Perceived Small Events in Manufacturing Execution can have a Large Impact on the global Supply Chain
Imagine if you left home only 1 minute earlier than you intended to catch the train to work. You ran into an old friend you had not seen since your high school days. As a result, you get together and he gives you a job at his start up which will then make you a billionaire 2 years later! A few seconds changed your life! So called small events can have enormous impacts. We are not capable of finding such associations and causality of many events. Big data has become popular due to the fact that it can help us to gain insight into correlation between events and relationships that would otherwise be not so obvious and transparent to us.
What does this have to do with supply chain planning? An equipment breakdown even for an hour may or may not have a huge impact on the supply chain. If the impact is not well understood and there is not enough of integration between planning and execution it is hard to tell. Delivering an order that might otherwise be delivered by the existing inventory in a DC may prevent us from executing on orders that may get delayed for larger customers expecting their orders in full. Or it may delay arrival of the subassembly to the next site causing days of delay because the latter decided that it may not arrive and other orders were started instead. There are numerous examples of how small events and decisions made at the execution level may have a large impact of the entire supply chain.

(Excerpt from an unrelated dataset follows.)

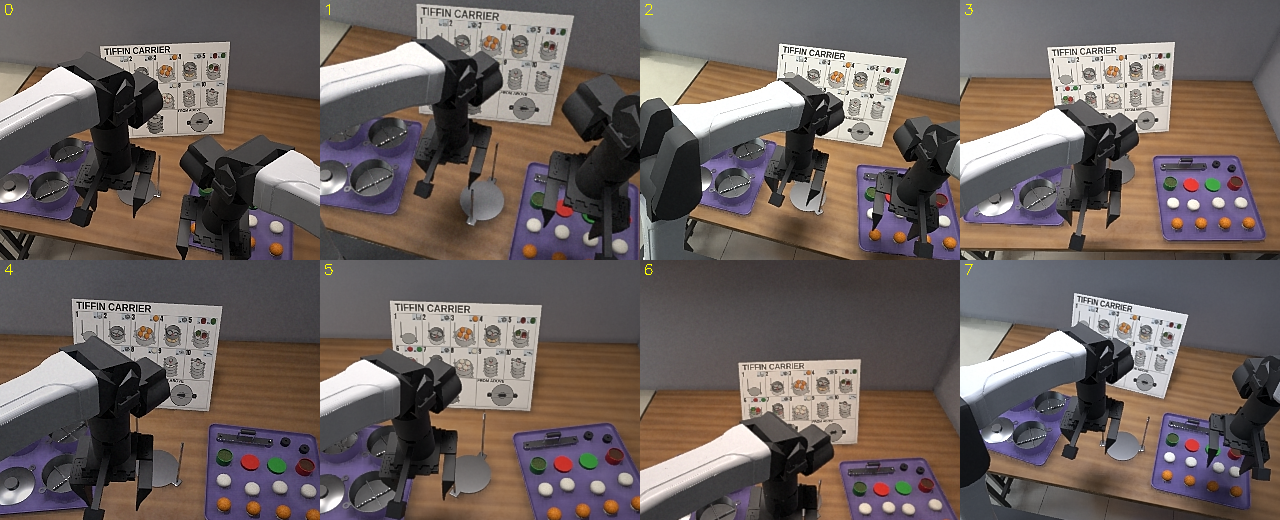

We can only know this if there is real-time connectivity and understanding between planning and execution, or S&OP and S&OE. Just integration is not good enough since it is simply streaming data back and forth. Planning and execution need to work based on model understanding and using the same logic. Otherwise, planning will ask for too much or too little; and execution may not deliver what is expected or be underutilized causing unnecessary lateness or increase in cost.
Just recently, a large client of Adexa experienced an interesting realization just before and after implementing our combined S&OP and S&OE system. A large order was placed on the manufacturing from the planning side of the business, not knowing that there is already enough in the DC for this order. As soon as the system went up, it immediately flagged availability of the demand and saved the company a lot of time and money as well as high customer satisfaction.
Having S&OP and S&OE as a continuum of planning is not just a luxury but essential to make optimal use of manufacturing resources and be able to give reliable commit dates and project accurate financials. Any other way of doing this is throwing the problem over the proverbial wall. To learn more about this topic and how your planning and execution processes can be changed to a continuum rather than separate silos click Here.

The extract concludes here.